Todo lo que damos a Dios es ampliamente recompensado. Este es el mensaje básico de las lecturas de la misa de hoy. La primera lectura habla de una mujer importante de un lugar llamado Sunem que “presionó” al profeta Elías para que se quedara con ella y su marido. Y resultó que “desde entonces, se detenía allí a comer cada vez que pasaba”. La buena mujer, percibiendo la santidad del profeta, persuadió entonces a su marido para que hiciera un pequeño refugio para Elías con “una cama, una mesa, una silla y una lámpara, para que cuando venga pueda retirarse”. Pero esta generosa pareja no tenía hijos. Así que Elías la llamó y le dijo que concebiría un hijo y, efectivamente, lo hizo al año siguiente. No sólo eso, sino que años más tarde, cuando el hijo, ya mayor, tuvo una hemorragia y murió, Elías lo resucitó de entre los muertos.

¡Qué bendición es contribuir con la Iglesia y sus ministros! Aunque éstos nunca deben abusar de esta confianza y generosidad (que es, de hecho, lo que el siervo de Elías, Giezi, hará más tarde en otro episodio -con gran disgusto de Elías e incurriendo en un gran castigo por su pecado-), Dios bendice ricamente la generosidad de quienes dan de sus propios bienes para sostener la misión de la Iglesia.

Cómo se alegró Jesús de aquella mujer que derramó un costoso ungüento sobre su cabeza (ver Mt 26, 13). También vemos a varias mujeres que apoyaban a Jesús y a los discípulos “les servían con sus bienes” (Lc 8, 3).

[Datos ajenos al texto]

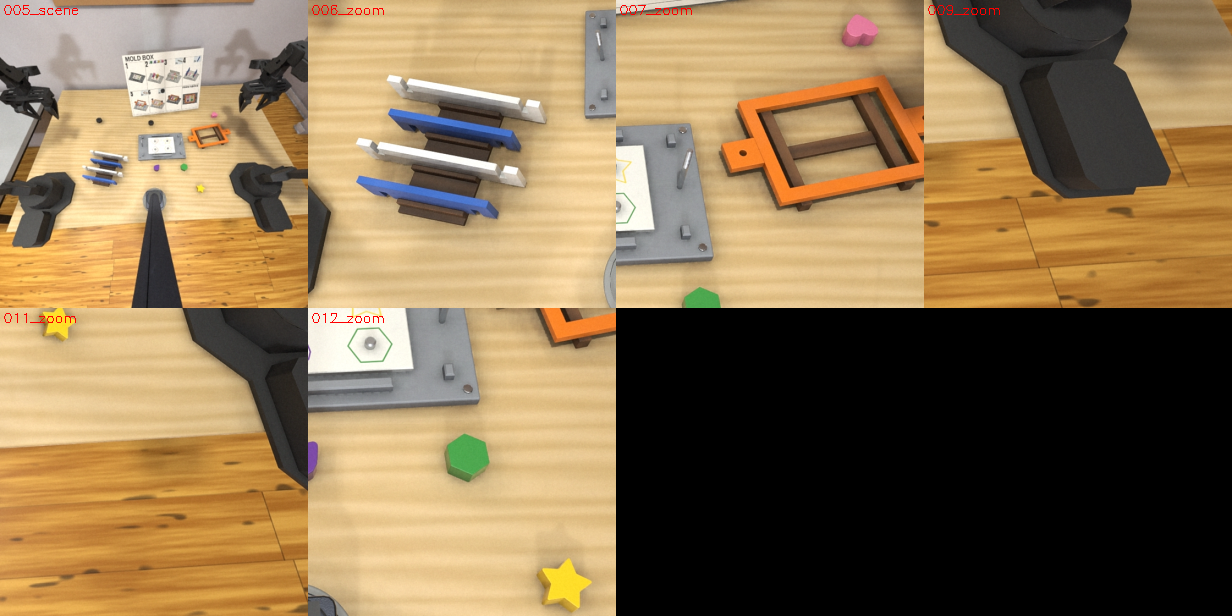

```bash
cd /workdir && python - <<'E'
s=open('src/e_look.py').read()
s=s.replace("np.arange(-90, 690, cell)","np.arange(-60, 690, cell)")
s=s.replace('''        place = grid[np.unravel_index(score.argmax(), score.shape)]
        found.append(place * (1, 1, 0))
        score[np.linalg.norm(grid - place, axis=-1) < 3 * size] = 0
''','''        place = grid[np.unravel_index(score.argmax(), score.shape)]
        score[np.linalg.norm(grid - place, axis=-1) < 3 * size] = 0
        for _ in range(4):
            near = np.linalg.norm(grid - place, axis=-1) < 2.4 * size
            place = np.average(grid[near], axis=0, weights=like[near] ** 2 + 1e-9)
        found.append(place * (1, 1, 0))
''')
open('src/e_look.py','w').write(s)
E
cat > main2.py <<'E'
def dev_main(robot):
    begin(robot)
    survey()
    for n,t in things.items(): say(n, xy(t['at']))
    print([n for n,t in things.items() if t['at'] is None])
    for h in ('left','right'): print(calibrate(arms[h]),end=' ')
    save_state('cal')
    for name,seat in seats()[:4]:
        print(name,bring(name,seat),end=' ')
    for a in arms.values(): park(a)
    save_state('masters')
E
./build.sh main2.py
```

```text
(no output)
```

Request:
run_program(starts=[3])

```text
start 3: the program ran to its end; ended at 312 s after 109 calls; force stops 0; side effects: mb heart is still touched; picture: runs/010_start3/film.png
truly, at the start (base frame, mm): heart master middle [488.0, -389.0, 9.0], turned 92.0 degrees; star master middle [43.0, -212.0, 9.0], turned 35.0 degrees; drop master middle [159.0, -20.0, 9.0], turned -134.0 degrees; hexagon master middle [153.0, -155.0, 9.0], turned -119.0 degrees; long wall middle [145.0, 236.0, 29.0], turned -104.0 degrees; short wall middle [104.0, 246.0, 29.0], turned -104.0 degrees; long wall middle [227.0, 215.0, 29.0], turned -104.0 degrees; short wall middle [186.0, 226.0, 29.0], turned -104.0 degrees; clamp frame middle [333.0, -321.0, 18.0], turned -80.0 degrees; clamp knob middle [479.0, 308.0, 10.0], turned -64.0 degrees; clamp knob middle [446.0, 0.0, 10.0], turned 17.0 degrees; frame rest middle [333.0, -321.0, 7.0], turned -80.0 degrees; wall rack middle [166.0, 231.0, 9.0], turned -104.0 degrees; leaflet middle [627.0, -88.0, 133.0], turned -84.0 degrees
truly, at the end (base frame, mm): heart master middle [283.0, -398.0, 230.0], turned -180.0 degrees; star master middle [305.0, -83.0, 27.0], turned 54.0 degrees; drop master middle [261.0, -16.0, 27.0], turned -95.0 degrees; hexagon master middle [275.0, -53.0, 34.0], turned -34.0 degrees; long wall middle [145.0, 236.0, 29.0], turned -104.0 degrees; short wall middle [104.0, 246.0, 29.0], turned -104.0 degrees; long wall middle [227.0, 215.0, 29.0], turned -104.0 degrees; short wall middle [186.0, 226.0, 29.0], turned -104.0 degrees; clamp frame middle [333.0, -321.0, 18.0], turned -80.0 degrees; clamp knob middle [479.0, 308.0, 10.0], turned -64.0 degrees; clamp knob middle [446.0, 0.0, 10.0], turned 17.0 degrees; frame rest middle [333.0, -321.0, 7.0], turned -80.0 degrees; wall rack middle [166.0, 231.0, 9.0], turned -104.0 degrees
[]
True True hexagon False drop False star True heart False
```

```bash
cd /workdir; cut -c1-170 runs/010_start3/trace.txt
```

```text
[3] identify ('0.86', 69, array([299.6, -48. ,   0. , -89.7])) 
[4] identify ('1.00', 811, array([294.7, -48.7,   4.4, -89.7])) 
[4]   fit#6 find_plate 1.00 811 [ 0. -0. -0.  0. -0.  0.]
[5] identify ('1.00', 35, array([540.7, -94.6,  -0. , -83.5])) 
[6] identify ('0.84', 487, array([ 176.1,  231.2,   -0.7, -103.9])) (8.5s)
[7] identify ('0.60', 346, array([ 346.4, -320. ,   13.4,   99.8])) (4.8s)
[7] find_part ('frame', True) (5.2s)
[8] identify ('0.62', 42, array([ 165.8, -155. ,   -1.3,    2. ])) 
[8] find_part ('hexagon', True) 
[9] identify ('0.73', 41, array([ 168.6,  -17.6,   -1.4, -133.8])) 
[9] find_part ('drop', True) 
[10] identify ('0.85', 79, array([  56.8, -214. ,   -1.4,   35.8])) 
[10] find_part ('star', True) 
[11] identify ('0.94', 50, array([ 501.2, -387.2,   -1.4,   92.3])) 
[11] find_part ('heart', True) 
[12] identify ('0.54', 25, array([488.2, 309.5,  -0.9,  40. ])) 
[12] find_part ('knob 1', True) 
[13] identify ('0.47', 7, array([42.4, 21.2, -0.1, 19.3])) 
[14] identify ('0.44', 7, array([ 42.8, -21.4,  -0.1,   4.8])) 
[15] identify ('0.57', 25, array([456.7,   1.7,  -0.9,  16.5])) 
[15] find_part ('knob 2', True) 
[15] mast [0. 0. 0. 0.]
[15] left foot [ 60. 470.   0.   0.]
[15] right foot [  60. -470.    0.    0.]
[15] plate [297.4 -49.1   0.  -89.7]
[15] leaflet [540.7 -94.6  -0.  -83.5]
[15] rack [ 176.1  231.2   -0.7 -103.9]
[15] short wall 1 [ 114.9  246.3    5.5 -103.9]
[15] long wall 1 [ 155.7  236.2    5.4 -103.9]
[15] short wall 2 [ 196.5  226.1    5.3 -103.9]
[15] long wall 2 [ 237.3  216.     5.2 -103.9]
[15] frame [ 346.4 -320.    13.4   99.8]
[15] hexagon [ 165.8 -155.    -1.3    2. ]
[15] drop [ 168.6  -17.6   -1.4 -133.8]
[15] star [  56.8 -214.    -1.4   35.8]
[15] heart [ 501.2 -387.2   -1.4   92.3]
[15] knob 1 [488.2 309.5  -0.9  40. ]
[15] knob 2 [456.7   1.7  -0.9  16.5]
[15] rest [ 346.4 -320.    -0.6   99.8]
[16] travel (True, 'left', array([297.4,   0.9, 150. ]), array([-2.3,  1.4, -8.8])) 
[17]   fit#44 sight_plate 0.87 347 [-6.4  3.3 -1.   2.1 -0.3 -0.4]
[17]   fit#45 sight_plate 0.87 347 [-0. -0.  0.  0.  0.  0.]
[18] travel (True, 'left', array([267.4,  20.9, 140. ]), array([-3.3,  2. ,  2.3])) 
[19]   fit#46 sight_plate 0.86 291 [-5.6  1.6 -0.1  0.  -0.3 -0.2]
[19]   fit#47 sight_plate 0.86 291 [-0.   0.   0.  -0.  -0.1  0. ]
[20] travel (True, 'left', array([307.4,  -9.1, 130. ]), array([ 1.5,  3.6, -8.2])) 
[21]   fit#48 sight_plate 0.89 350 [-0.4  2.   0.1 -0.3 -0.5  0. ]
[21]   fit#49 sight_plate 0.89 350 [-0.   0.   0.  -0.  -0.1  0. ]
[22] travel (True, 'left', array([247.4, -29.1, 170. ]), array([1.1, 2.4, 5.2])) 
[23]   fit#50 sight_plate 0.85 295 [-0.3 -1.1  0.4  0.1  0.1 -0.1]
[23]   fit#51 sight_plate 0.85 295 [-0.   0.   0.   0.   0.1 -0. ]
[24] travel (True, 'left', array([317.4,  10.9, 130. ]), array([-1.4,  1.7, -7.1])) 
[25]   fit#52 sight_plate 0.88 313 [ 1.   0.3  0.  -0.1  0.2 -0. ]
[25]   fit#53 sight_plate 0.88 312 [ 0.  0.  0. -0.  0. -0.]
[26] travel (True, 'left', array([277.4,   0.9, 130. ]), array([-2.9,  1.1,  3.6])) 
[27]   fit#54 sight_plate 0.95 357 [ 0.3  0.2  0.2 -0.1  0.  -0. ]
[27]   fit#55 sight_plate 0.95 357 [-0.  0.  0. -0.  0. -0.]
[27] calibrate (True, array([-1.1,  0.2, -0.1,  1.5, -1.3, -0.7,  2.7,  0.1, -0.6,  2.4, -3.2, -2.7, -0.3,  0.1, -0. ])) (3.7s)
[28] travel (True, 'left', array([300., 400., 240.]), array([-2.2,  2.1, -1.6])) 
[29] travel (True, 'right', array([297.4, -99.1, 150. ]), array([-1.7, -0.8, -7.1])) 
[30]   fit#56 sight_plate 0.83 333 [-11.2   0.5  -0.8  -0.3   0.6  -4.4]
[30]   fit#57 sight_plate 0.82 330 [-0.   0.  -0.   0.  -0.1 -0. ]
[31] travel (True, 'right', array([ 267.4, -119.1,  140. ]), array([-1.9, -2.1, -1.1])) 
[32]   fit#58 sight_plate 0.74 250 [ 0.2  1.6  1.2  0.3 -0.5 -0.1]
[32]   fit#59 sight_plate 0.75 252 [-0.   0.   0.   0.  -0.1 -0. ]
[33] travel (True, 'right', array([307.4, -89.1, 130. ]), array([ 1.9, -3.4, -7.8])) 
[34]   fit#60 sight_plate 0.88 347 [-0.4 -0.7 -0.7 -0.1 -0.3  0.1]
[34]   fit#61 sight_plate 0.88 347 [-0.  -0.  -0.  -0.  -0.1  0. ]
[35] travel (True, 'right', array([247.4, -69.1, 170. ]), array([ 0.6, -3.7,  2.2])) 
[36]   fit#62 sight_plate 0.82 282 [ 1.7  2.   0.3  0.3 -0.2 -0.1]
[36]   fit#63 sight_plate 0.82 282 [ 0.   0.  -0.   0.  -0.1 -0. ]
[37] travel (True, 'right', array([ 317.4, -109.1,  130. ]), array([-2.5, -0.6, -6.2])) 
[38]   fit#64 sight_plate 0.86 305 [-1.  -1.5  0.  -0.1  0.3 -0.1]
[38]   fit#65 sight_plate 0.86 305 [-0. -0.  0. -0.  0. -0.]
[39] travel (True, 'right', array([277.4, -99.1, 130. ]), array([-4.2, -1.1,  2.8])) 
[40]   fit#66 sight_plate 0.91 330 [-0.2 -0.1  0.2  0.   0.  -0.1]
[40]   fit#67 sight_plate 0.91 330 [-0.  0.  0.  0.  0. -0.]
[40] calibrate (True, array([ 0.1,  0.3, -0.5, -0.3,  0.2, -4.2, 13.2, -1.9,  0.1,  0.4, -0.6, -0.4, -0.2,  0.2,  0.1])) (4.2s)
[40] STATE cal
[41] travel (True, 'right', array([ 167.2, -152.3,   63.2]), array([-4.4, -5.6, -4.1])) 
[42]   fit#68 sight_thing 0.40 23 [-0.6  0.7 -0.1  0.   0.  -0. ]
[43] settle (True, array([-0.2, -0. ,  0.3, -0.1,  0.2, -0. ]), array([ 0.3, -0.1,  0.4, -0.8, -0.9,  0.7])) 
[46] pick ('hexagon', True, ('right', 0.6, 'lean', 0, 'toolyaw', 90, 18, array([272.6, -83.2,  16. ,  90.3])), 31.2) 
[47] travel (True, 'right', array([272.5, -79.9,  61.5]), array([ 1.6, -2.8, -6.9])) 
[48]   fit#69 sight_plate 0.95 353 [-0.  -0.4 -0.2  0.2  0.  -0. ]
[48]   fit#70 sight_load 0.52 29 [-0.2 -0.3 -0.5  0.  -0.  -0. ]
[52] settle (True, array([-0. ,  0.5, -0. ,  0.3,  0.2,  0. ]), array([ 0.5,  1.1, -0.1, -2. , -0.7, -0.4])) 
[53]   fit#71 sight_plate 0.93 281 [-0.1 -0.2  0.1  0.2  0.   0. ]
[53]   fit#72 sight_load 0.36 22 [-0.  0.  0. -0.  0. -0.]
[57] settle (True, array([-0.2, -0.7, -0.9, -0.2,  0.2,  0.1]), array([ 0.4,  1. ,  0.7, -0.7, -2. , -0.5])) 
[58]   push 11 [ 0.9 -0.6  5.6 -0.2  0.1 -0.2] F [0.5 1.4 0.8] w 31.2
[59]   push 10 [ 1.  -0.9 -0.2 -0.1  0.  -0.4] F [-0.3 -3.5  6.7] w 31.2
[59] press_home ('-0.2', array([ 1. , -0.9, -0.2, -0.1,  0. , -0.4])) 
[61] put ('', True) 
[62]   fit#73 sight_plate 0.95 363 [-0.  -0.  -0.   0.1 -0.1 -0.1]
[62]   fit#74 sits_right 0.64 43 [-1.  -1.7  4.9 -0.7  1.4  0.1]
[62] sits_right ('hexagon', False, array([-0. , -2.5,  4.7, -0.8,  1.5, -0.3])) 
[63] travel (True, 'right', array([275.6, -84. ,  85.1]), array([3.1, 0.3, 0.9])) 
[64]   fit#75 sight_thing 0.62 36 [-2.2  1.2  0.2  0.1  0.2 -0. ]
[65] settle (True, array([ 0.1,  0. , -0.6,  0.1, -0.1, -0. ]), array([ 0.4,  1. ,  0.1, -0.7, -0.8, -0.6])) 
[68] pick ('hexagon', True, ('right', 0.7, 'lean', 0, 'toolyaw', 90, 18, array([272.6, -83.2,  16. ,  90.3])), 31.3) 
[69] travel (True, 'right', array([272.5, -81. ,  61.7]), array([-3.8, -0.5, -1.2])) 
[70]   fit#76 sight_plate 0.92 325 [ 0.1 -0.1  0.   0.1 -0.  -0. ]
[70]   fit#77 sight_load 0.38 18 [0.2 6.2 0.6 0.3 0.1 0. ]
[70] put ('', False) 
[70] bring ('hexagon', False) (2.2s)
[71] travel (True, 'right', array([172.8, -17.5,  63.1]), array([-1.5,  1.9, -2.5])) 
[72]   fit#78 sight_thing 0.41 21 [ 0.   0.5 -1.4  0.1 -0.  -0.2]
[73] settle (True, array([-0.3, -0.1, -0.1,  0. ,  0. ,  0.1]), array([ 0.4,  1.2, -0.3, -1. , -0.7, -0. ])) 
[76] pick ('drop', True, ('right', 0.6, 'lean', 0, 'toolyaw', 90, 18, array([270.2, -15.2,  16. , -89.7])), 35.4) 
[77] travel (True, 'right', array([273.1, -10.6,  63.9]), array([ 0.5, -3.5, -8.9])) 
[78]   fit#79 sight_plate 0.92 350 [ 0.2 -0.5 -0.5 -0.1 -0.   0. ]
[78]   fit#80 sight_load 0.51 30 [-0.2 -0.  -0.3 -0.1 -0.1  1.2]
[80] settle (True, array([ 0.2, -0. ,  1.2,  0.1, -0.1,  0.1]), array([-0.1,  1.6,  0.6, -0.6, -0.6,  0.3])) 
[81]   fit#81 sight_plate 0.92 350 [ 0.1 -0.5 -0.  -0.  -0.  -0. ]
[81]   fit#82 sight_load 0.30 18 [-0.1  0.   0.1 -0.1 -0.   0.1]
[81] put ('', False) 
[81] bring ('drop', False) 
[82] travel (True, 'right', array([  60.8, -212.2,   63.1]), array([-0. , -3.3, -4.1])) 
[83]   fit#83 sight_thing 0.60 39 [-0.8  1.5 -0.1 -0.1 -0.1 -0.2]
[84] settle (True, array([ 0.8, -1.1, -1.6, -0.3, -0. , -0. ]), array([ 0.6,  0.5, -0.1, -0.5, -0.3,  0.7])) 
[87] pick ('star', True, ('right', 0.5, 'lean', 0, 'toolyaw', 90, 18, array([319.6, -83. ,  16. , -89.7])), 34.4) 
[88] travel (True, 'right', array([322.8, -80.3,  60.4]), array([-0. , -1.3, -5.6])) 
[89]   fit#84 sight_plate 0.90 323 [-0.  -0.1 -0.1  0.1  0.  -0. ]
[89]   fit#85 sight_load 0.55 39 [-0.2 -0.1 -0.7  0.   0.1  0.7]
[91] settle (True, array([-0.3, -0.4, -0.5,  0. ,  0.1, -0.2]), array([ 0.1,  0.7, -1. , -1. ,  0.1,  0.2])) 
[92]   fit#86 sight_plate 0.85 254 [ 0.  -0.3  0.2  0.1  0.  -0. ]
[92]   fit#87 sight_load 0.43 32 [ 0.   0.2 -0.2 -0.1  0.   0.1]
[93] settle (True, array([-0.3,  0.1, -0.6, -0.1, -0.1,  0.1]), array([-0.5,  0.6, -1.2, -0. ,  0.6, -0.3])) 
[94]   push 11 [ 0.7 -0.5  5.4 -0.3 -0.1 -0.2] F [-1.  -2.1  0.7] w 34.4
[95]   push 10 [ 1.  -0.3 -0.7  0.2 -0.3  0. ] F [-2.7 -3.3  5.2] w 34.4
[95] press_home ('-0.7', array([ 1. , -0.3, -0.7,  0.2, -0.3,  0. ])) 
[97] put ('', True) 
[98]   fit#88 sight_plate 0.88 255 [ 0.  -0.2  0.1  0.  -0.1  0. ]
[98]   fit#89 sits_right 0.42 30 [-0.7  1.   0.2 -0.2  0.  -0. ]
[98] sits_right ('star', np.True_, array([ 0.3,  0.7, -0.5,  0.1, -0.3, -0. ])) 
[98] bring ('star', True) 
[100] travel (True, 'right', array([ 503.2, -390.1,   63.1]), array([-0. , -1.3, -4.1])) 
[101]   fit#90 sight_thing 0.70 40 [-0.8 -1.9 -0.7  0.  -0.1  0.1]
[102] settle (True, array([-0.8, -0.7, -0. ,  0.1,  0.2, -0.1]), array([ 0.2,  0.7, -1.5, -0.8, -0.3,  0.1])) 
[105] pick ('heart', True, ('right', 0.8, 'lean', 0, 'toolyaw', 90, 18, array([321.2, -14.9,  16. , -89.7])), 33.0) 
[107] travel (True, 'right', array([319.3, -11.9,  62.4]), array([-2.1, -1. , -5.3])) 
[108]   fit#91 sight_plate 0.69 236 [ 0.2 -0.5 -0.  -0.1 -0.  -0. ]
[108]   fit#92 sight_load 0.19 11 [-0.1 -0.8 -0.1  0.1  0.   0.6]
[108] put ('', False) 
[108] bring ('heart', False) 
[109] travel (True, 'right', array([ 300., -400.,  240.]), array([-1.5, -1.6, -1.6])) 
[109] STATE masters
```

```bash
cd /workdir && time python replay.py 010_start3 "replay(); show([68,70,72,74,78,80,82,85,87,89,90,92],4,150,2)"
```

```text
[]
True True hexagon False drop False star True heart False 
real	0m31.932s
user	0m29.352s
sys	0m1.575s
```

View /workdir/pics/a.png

Y en el evangelio de hoy Jesús no sólo alaba, sino que exige esta generosidad. No sólo hay que darle lo mejor, sino anteponerlo a todo vínculo familiar o personal. “El que ama a su padre o a su madre más que a mí, no es digno de mí; y el que ama a su hijo o a su hija más que a mí, no es digno de mí”. No se trata de una exigencia irrazonable. Como Dios, Jesús tiene derecho a todo lo que tenemos y somos: Él nos lo dio en primer lugar. Pero lo pide por nosotros, no por Él. Sólo si se lo damos todo a Dios seremos felices.

Es insensato preferir la criatura al Creador. Por eso, el discipulado puede implicar pérdida, tomar nuestra cruz para seguir a Jesús, perder nuestra vida para ganarla. Pero todo lo que demos será recompensado al ciento por uno (ver Mc 10, 30). La mujer de Sunem recibió el don de la vida, un hijo, por cuidar de un profeta. Dios promete la vida eterna a los que le dan. Cada pequeño don es tenido en cuenta y recompensado. Como nos dice Jesús: “El que dé a beber, aunque no sea más que un vaso de agua fresca, a uno de estos pequeños, solo porque es mi discípulo, en verdad os digo que no perderá su recompensa”. Dar a los ministros de Dios y a los pobres de Dios nos hará ganar “tesoros en el cielo” (Mt 6, 20).